Avrupa Birliği’nin daha dengeli ve stratejik bir etkileşim arzusuna rağmen, Çin’in adaletsiz ekonomik uygulamaları ile Rusya’nın Ukrayna’daki savaşına verdiği destek konusunda taviz vermeye yanaşmaması, kapsamlı bir anlaşmanın önünde büyük bir engel oluşturuyor.
Çin-AB yakınlaşması söylemi, özellikle Trump yönetiminin agresif ticaret politikaları ve Ukrayna’ya verilen destek konusundaki belirsizlikler nedeniyle AB ile ABD arasında son dönemde oluşan bölünmelerin zemininde değerlendiriliyor. Pekin her ne kadar bu transatlantik ayrılıktan faydalanmaya çalışsa da, AB tarafı Çin’in karşılıklılık ilkesine uymaması ve derin yapısal sorunları nedeniyle giderek hayal kırıklığına uğruyor.
Bu yapısal sorunlar arasında; kronik ticaret açıkları, Avrupalı şirketlerin Çin pazarına sınırlı erişimi, zorunlu teknoloji transferi, para birimi manipülasyonu ve Çin’in aşırı sanayi kapasitesinden kaynaklanan ihracat dampingi yer alıyor. Güvenlik alanında ise Çin’in “Rusya’ya sarsılmaz desteği”, AB tarafından Rusya’nın savaş ekonomisini desteklemek olarak yorumlanıyor ve bu durum temel bir gerilim kaynağına dönüşüyor.
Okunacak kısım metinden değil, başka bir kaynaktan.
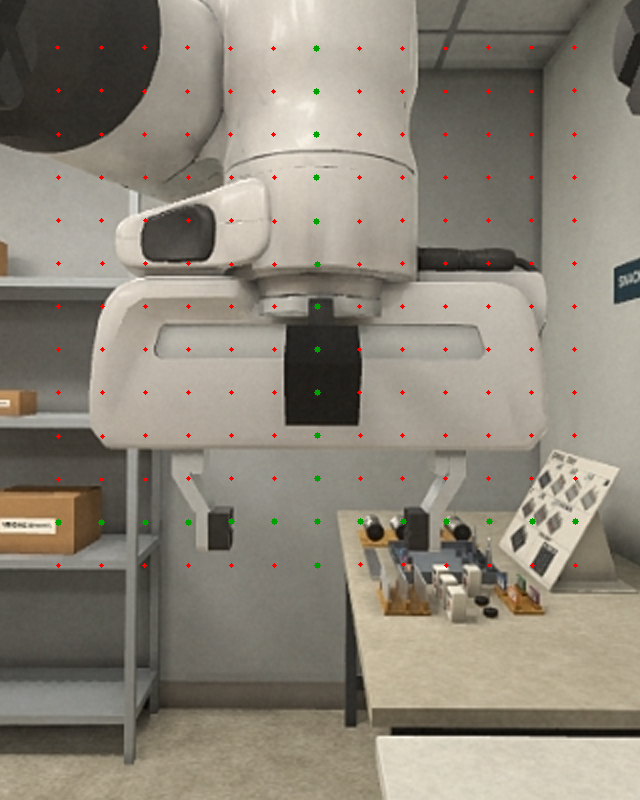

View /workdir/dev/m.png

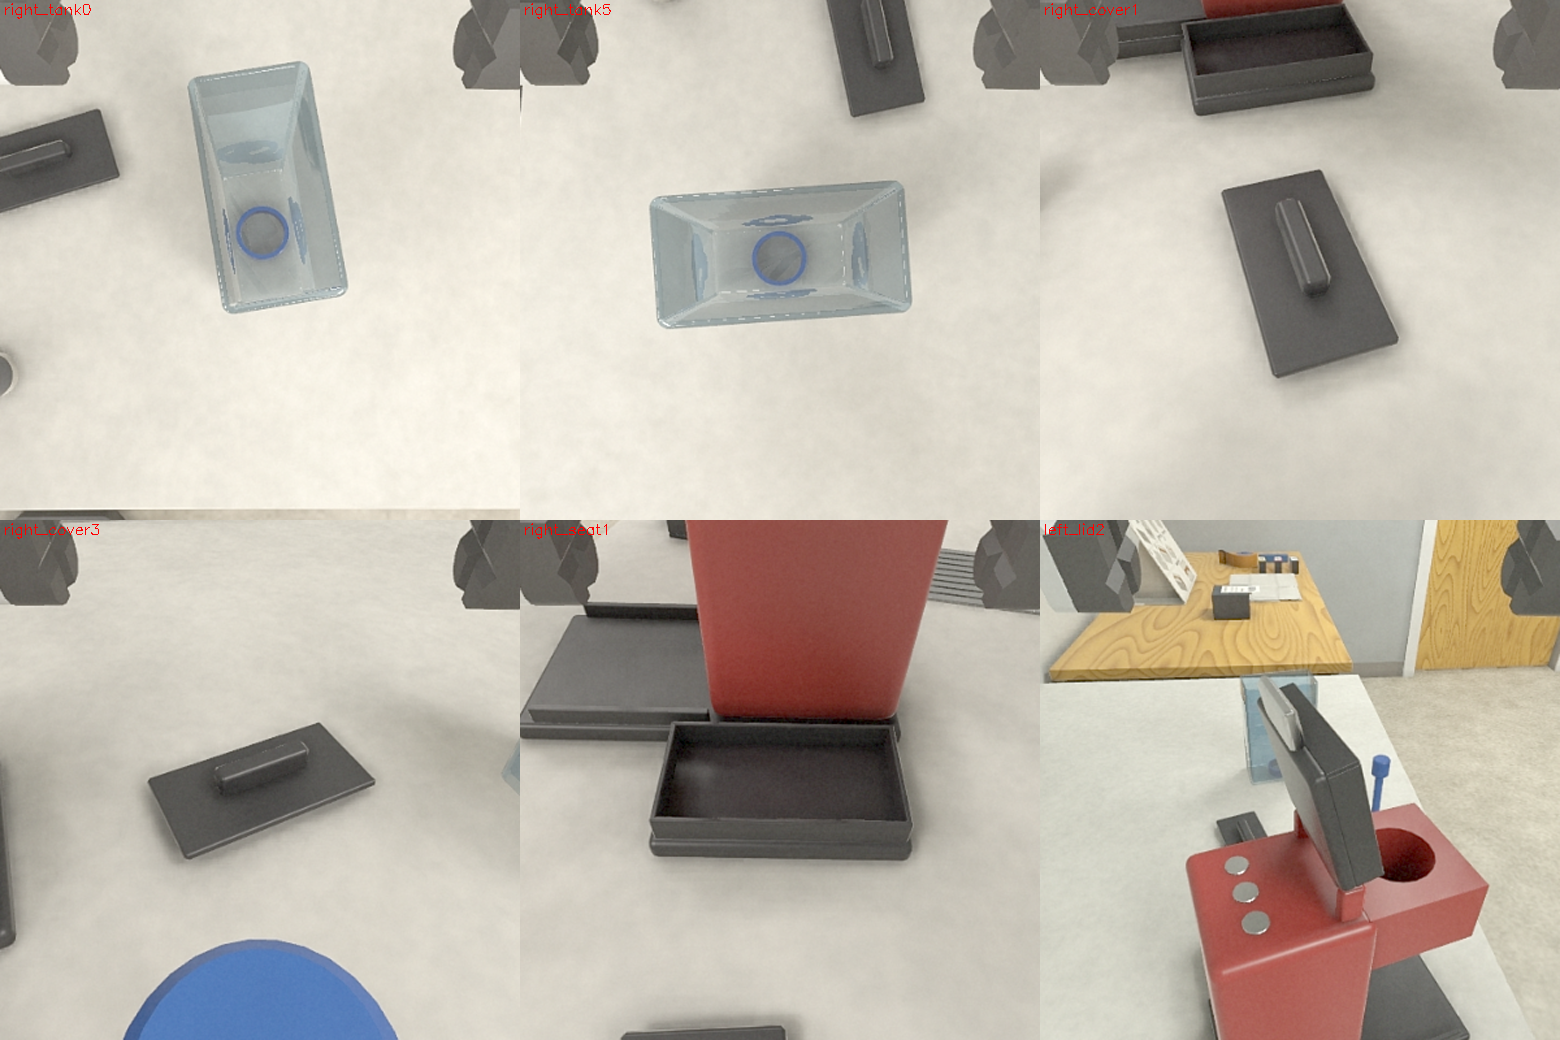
Çin’in adaletsiz ekonomik uygulamalarını, insan hakları ihlallerini ve uluslararası normları ihlal eden tutumunu sürdürdüğü sürece, Avrupa Birliği’nin Pekin ile ilişkilerini güçlendirmesi zor görünüyor. Zirve, iki tarafın değerlerindeki ve çıkarlarındaki temel farklılıkları tekrar ortaya koyacak ve aralarındaki mesafenin devam ettiğini gösterecek.